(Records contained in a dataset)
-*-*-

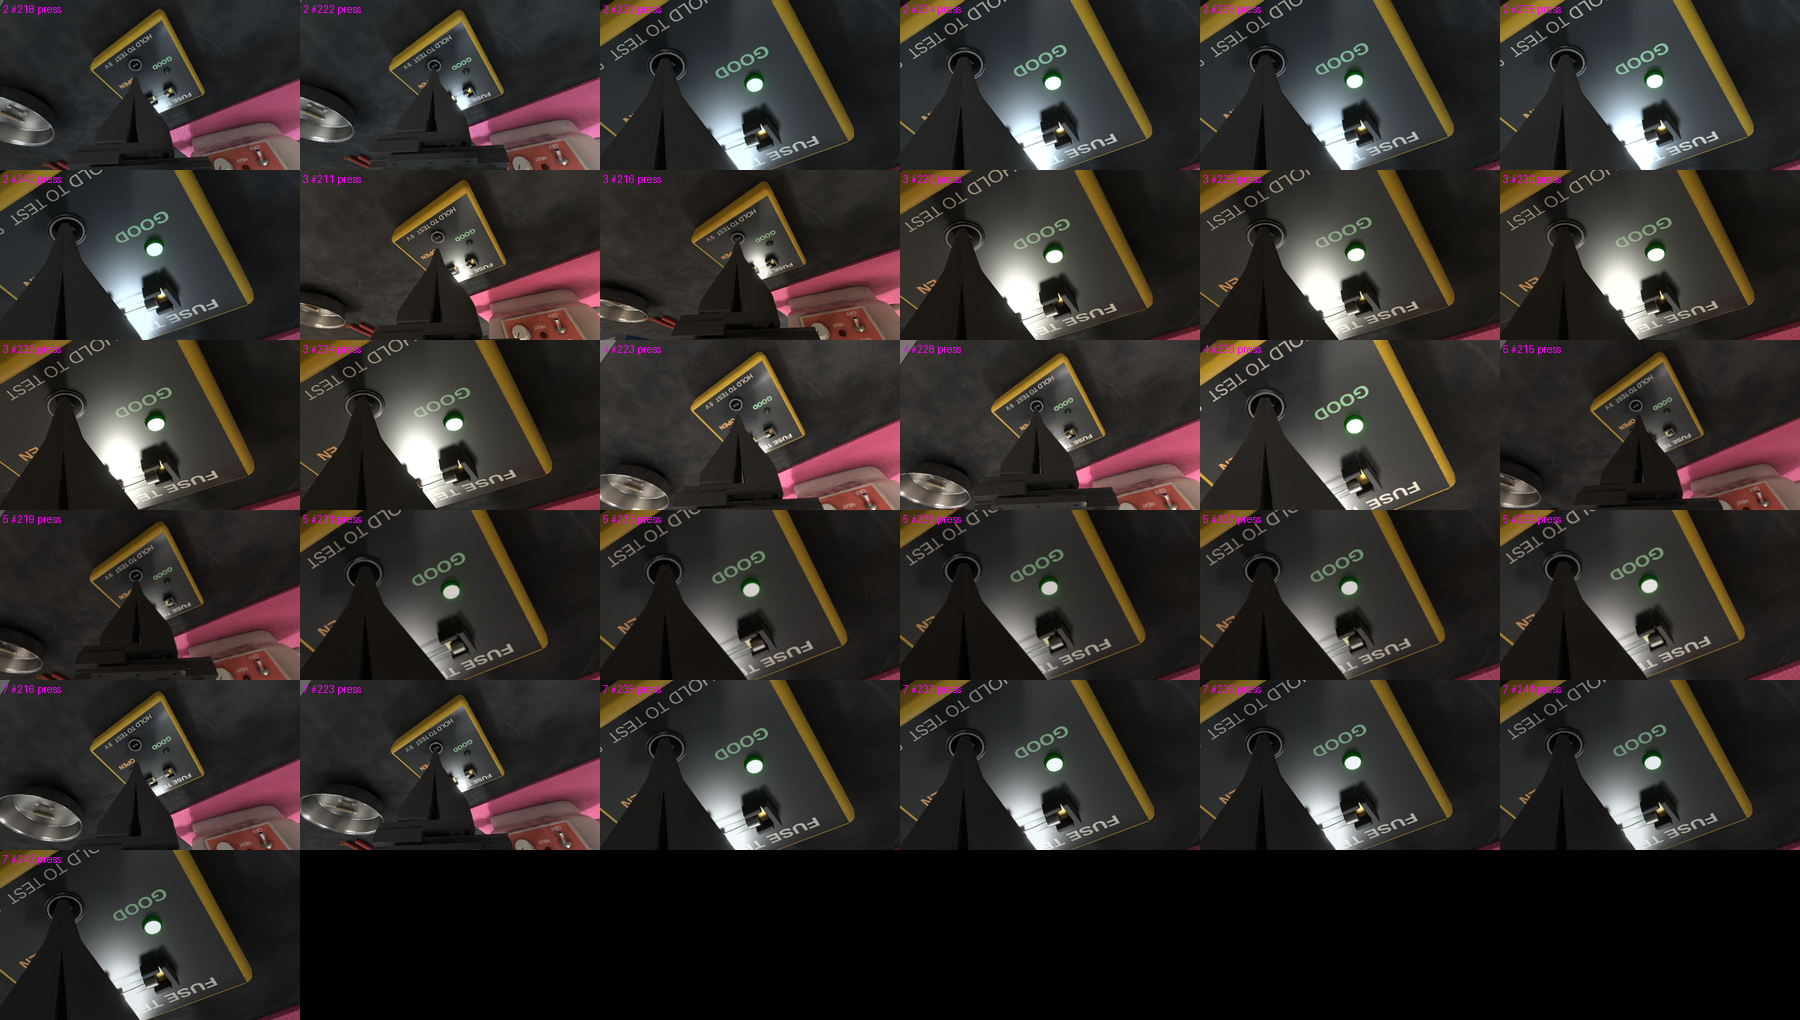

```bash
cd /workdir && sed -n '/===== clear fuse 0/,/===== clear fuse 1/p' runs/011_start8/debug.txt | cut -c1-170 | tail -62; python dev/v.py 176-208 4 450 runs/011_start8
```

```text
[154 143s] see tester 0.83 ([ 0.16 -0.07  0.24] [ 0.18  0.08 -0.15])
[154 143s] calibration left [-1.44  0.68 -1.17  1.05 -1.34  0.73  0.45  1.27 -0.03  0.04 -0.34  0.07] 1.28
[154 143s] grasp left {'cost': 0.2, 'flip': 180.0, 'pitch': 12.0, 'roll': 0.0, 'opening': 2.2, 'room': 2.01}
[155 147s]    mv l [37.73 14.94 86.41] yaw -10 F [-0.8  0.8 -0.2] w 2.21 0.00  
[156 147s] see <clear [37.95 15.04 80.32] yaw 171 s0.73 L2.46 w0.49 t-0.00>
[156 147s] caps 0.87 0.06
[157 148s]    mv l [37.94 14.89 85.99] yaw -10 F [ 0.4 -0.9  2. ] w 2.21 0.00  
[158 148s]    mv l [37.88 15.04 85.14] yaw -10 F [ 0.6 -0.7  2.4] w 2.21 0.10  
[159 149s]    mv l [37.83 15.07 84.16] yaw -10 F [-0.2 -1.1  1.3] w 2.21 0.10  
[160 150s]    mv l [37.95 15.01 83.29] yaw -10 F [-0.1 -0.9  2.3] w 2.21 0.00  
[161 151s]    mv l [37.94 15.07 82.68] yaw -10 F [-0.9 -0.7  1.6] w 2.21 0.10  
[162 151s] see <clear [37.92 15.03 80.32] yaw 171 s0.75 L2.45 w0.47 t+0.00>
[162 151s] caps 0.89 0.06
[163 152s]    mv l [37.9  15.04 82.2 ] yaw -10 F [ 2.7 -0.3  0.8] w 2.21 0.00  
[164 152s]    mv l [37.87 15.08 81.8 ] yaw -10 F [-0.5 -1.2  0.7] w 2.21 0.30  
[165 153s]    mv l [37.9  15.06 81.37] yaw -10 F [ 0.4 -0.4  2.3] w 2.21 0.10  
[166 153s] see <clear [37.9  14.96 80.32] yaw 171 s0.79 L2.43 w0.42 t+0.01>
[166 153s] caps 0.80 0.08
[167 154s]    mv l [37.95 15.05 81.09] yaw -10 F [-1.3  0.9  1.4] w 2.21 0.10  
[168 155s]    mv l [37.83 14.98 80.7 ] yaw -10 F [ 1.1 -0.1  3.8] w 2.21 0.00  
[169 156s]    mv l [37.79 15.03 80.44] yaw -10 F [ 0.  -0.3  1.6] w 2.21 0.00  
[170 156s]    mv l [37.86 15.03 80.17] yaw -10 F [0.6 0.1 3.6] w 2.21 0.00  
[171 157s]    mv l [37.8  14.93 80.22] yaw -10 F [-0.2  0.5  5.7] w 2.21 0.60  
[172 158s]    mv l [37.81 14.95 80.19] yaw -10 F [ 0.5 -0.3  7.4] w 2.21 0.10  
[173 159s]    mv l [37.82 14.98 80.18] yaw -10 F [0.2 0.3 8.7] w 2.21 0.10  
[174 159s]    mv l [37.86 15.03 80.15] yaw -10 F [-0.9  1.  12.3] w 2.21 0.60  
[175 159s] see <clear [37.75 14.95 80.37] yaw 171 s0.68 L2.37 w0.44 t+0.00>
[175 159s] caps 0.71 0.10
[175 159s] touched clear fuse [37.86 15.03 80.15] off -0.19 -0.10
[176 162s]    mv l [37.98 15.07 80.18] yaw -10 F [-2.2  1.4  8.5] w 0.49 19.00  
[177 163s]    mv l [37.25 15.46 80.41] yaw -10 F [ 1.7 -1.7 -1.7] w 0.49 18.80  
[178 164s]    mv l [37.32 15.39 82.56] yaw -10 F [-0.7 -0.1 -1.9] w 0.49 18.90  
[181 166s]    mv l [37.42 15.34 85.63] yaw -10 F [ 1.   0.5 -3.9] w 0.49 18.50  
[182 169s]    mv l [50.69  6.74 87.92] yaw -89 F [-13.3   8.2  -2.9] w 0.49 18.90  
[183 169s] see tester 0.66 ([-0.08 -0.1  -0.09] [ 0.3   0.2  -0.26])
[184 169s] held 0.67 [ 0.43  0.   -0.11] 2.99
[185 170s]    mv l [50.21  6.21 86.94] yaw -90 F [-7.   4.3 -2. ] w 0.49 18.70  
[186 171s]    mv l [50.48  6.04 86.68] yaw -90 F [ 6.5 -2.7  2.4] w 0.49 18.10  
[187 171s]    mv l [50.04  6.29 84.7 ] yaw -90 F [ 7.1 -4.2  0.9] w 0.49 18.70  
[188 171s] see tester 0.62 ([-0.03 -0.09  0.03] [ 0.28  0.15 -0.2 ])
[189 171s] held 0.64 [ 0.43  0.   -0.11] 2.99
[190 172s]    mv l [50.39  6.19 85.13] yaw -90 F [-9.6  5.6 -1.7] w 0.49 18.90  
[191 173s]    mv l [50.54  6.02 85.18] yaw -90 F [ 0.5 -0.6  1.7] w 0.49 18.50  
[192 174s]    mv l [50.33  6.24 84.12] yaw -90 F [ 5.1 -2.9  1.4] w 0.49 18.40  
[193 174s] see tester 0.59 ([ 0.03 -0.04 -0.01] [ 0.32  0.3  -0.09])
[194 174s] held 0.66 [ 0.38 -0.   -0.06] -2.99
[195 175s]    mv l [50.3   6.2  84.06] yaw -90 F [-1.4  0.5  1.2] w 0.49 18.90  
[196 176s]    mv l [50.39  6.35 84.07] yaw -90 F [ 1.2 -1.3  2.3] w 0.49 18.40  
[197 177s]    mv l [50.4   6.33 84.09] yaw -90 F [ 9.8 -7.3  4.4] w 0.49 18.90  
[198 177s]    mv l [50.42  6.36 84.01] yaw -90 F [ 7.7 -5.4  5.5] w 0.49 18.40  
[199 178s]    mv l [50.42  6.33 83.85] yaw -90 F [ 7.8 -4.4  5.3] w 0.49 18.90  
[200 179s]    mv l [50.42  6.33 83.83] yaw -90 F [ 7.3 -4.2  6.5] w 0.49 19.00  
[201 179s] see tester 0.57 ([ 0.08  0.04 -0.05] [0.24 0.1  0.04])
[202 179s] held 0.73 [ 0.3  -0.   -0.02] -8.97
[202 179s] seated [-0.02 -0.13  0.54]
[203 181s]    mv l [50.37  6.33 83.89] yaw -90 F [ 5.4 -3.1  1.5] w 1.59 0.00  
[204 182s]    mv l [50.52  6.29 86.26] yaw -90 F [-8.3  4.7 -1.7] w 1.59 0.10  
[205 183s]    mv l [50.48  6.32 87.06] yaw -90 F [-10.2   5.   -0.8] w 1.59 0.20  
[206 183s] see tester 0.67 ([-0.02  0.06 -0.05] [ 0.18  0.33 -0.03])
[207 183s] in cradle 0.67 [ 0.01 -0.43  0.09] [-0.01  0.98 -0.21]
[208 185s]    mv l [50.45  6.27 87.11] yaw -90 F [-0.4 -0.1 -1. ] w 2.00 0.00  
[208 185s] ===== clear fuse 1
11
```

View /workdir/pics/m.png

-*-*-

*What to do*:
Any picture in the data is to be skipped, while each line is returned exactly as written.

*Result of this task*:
```bash
cd /workdir && sed -n '/===== clear fuse 0/,/===== clear fuse 1/p' runs/011_start8/debug.txt | cut -c1-170 | tail -62; python dev/v.py 176-208 4 450 runs/011_start8
```

```text
[154 143s] see tester 0.83 ([ 0.16 -0.07  0.24] [ 0.18  0.08 -0.15])
[154 143s] calibration left [-1.44  0.68 -1.17  1.05 -1.34  0.73  0.45  1.27 -0.03  0.04 -0.34  0.07] 1.28
[154 143s] grasp left {'cost': 0.2, 'flip': 180.0, 'pitch': 12.0, 'roll': 0.0, 'opening': 2.2, 'room': 2.01}
[155 147s]    mv l [37.73 14.94 86.41] yaw -10 F [-0.8  0.8 -0.2] w 2.21 0.00  
[156 147s] see <clear [37.95 15.04 80.32] yaw 171 s0.73 L2.46 w0.49 t-0.00>
[156 147s] caps 0.87 0.06
[157 148s]    mv l [37.94 14.89 85.99] yaw -10 F [ 0.4 -0.9  2. ] w 2.21 0.00  
[158 148s]    mv l [37.88 15.04 85.14] yaw -10 F [ 0.6 -0.7  2.4] w 2.21 0.10  
[159 149s]    mv l [37.83 15.07 84.16] yaw -10 F [-0.2 -1.1  1.3] w 2.21 0.10  
[160 150s]    mv l [37.95 15.01 83.29] yaw -10 F [-0.1 -0.9  2.3] w 2.21 0.00  
[161 151s]    mv l [37.94 15.07 82.68] yaw -10 F [-0.9 -0.7  1.6] w 2.21 0.10  
[162 151s] see <clear [37.92 15.03 80.32] yaw 171 s0.75 L2.45 w0.47 t+0.00>
[162 151s] caps 0.89 0.06
[163 152s]    mv l [37.9  15.04 82.2 ] yaw -10 F [ 2.7 -0.3  0.8] w 2.21 0.00  
[164 152s]    mv l [37.87 15.08 81.8 ] yaw -10 F [-0.5 -1.2  0.7] w 2.21 0.30  
[165 153s]    mv l [37.9  15.06 81.37] yaw -10 F [ 0.4 -0.4  2.3] w 2.21 0.10  
[166 153s] see <clear [37.9  14.96 80.32] yaw 171 s0.79 L2.43 w0.42 t+0.01>
[166 153s] caps 0.80 0.08
[167 154s]    mv l [37.95 15.05 81.09] yaw -10 F [-1.3  0.9  1.4] w 2.21 0.10  
[168 155s]    mv l [37.83 14.98 80.7 ] yaw -10 F [ 1.1 -0.1  3.8] w 2.21 0.00  
[169 156s]    mv l [37.79 15.03 80.44] yaw -10 F [ 0.  -0.3  1.6] w 2.21 0.00  
[170 156s]    mv l [37.86 15.03 80.17] yaw -10 F [0.6 0.1 3.6] w 2.21 0.00  
[171 157s]    mv l [37.8  14.93 80.22] yaw -10 F [-0.2  0.5  5.7] w 2.21 0.60  
[172 158s]    mv l [37.81 14.95 80.19] yaw -10 F [ 0.5 -0.3  7.4] w 2.21 0.10  
[173 159s]    mv l [37.82 14.98 80.18] yaw -10 F [0.2 0.3 8.7] w 2.21 0.10  
[174 159s]    mv l [37.86 15.03 80.15] yaw -10 F [-0.9  1.  12.3] w 2.21 0.60  
[175 159s] see <clear [37.75 14.95 80.37] yaw 171 s0.68 L2.37 w0.44 t+0.00>
[175 159s] caps 0.71 0.10
[175 159s] touched clear fuse [37.86 15.03 80.15] off -0.19 -0.10
[176 162s]    mv l [37.98 15.07 80.18] yaw -10 F [-2.2  1.4  8.5] w 0.49 19.00  
[177 163s]    mv l [37.25 15.46 80.41] yaw -10 F [ 1.7 -1.7 -1.7] w 0.49 18.80  
[178 164s]    mv l [37.32 15.39 82.56] yaw -10 F [-0.7 -0.1 -1.9] w 0.49 18.90  
[181 166s]    mv l [37.42 15.34 85.63] yaw -10 F [ 1.   0.5 -3.9] w 0.49 18.50  
[182 169s]    mv l [50.69  6.74 87.92] yaw -89 F [-13.3   8.2  -2.9] w 0.49 18.90  
[183 169s] see tester 0.66 ([-0.08 -0.1  -0.09] [ 0.3   0.2  -0.26])
[184 169s] held 0.67 [ 0.43  0.   -0.11] 2.99
[185 170s]    mv l [50.21  6.21 86.94] yaw -90 F [-7.   4.3 -2. ] w 0.49 18.70  
[186 171s]    mv l [50.48  6.04 86.68] yaw -90 F [ 6.5 -2.7  2.4] w 0.49 18.10  
[187 171s]    mv l [50.04  6.29 84.7 ] yaw -90 F [ 7.1 -4.2  0.9] w 0.49 18.70  
[188 171s] see tester 0.62 ([-0.03 -0.09  0.03] [ 0.28  0.15 -0.2 ])
[189 171s] held 0.64 [ 0.43  0.   -0.11] 2.99
[190 172s]    mv l [50.39  6.19 85.13] yaw -90 F [-9.6  5.6 -1.7] w 0.49 18.90  
[191 173s]    mv l [50.54  6.02 85.18] yaw -90 F [ 0.5 -0.6  1.7] w 0.49 18.50  
[192 174s]    mv l [50.33  6.24 84.12] yaw -90 F [ 5.1 -2.9  1.4] w 0.49 18.40  
[193 174s] see tester 0.59 ([ 0.03 -0.04 -0.01] [ 0.32  0.3  -0.09])
[194 174s] held 0.66 [ 0.38 -0.   -0.06] -2.99
[195 175s]    mv l [50.3   6.2  84.06] yaw -90 F [-1.4  0.5  1.2] w 0.49 18.90  
[196 176s]    mv l [50.39  6.35 84.07] yaw -90 F [ 1.2 -1.3  2.3] w 0.49 18.40  
[197 177s]    mv l [50.4   6.33 84.09] yaw -90 F [ 9.8 -7.3  4.4] w 0.49 18.90  
[198 177s]    mv l [50.42  6.36 84.01] yaw -90 F [ 7.7 -5.4  5.5] w 0.49 18.40  
[199 178s]    mv l [50.42  6.33 83.85] yaw -90 F [ 7.8 -4.4  5.3] w 0.49 18.90  
[200 179s]    mv l [50.42  6.33 83.83] yaw -90 F [ 7.3 -4.2  6.5] w 0.49 19.00  
[201 179s] see tester 0.57 ([ 0.08  0.04 -0.05] [0.24 0.1  0.04])
[202 179s] held 0.73 [ 0.3  -0.   -0.02] -8.97
[202 179s] seated [-0.02 -0.13  0.54]
[203 181s]    mv l [50.37  6.33 83.89] yaw -90 F [ 5.4 -3.1  1.5] w 1.59 0.00  
[204 182s]    mv l [50.52  6.29 86.26] yaw -90 F [-8.3  4.7 -1.7] w 1.59 0.10  
[205 183s]    mv l [50.48  6.32 87.06] yaw -90 F [-10.2   5.   -0.8] w 1.59 0.20  
[206 183s] see tester 0.67 ([-0.02  0.06 -0.05] [ 0.18  0.33 -0.03])
[207 183s] in cradle 0.67 [ 0.01 -0.43  0.09] [-0.01  0.98 -0.21]
[208 185s]    mv l [50.45  6.27 87.11] yaw -90 F [-0.4 -0.1 -1. ] w 2.00 0.00  
[208 185s] ===== clear fuse 1
11
```

View /workdir/pics/m.png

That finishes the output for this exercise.